Nas telas 06/02/2020 07h32 Atualizado às 08h02

"Aves de Rapina: Arlequina" estreia nos cinemas de Santa Cruz

O filme dará continuidade à história de Harley Quinn, a Arlequina, e mostrará como a personagem lida com o término de seu relacionamento com o famoso e inigualável Coringa

Não bastasse a boa programação que já está em cartaz, os dois cinemas de Santa Cruz do Sul a incrementam ainda mais com a estreia, nesta quinta-feira, 6, de Aves de Rapina: Arlequina, de Cathy Yan, que já havia nos dado Dead Pigs. O filme dará continuidade à história de Harley Quinn, a Arlequina (que volta a ser interpretada – e muito bem – por Margot Robbie), e mostrará como a personagem lida com o término de seu relacionamento com o famoso e inigualável… Coringa. Sim, ela era a companheira dele, lembram?

A Warner Bros. divulgou o trailer no final do ano passado, e nele é possível ver Harley vivendo os altos e baixos de um fim de relacionamento e questionando o propósito da existência de uma arlequina. “A função do arlequim é servir. Ele não é nada sem um amo. E ninguém dá a mínima para o que somos além disso”, diz ela nos primeiros segundos do vídeo. Quando Harley Quinn monta uma equipe formada por Canário Negro (Jurnee Smolet), a policial Renee Montoya (Rosie Perez) e Caçadora (Mary Elizabeth Winstead), ela parece ganhar uma nova vida. Elas se juntam para proteger Gotham do mafioso Roman Sionis, o Máscara Negra (vivido por Ewan McGregor).

É uma das mais celebradas equipes do Universo DC nos cinemas. Reunindo heroínas do núcleo urbano de Gotham, o grupo combate criminosos que escapam da vigilância do próprio Batman. Porém, a formação do time no filme foge dos moldes “clássicos”, já que agora elas são lideradas pela Arlequina, e não pela Batgirl.
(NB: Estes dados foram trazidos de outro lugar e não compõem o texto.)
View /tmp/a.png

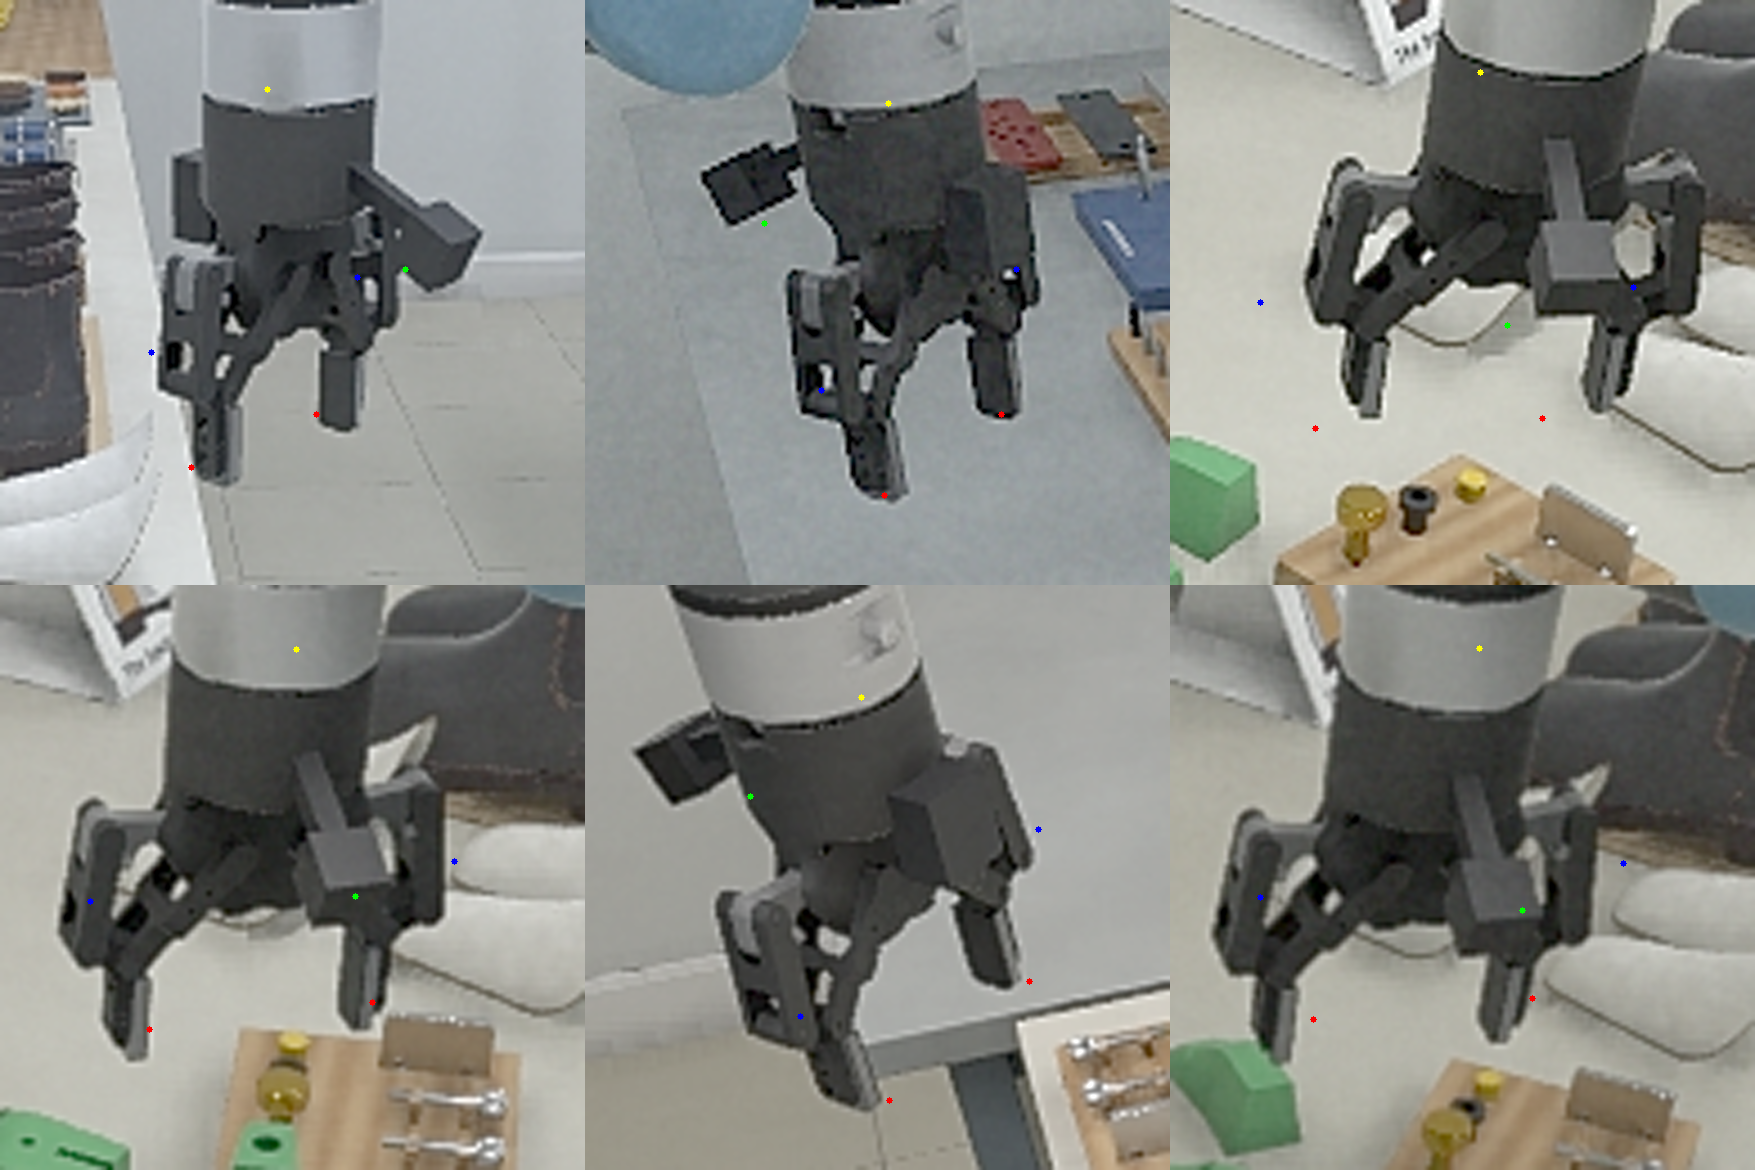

Porém, o longa reflete na tela os distintos níveis de popularidade das personagens e reinventa a franquia para se adequar ao fenômeno em que a anti-heroína vivida por Margot Robbie se tornou nos últimos anos.

Nos quadrinhos, as Aves de Rapina apareceram apenas em 1996, mas as raízes para a sua criação surgiram em A Piada Mortal, clássica história do Batman publicada no fim da década de 1980. Na HQ, o Coringa decide provar sua teoria de que basta um dia ruim para enlouquecer alguém, e no processo invade a casa do Comissário Gordon, atira em Barbara Gordon, a Batgirl, e deixa a heroína paraplégica. Originalmente, a história não faria parte da continuidade oficial, mas devido à popularidade entre os fãs, a DC Comics decidiu incluí-la em seu cânone. Como resultado, a personagem praticamente desapareceu dos quadrinhos até ganhar uma nova identidade na HQ do Esquadrão Suicida.

Origem
Apresentada em um episódio da clássica série animada do Batman, a vilã se tornou uma das favoritas do público no decorrer de suas curtas aparições como ajudante e interesse amoroso do Coringa. Ganhando cada vez mais espaço no desenho – a ponto de ser a protagonista de diversos episódios – e fazendo participações em HQs derivadas da animação, a DC Comics encomendou uma história que revelasse a origem da palhaça. Escrita e desenhada por Paul Dini e Bruce Timm, dupla que encabeça a equipe do seriado, a HQ Louco Amor apresentou a trágica jornada da psicóloga Harleen Quinzel, que passou de psicóloga do Palhaço do Crime para sua admiradora e, por fim, amante e aliada. Vencedor do prêmio Eisner, a HQ abriu as portas para a vilã, que no futuro ganharia sua própria revista solo e papel de destaque em Esquadrão Suicida.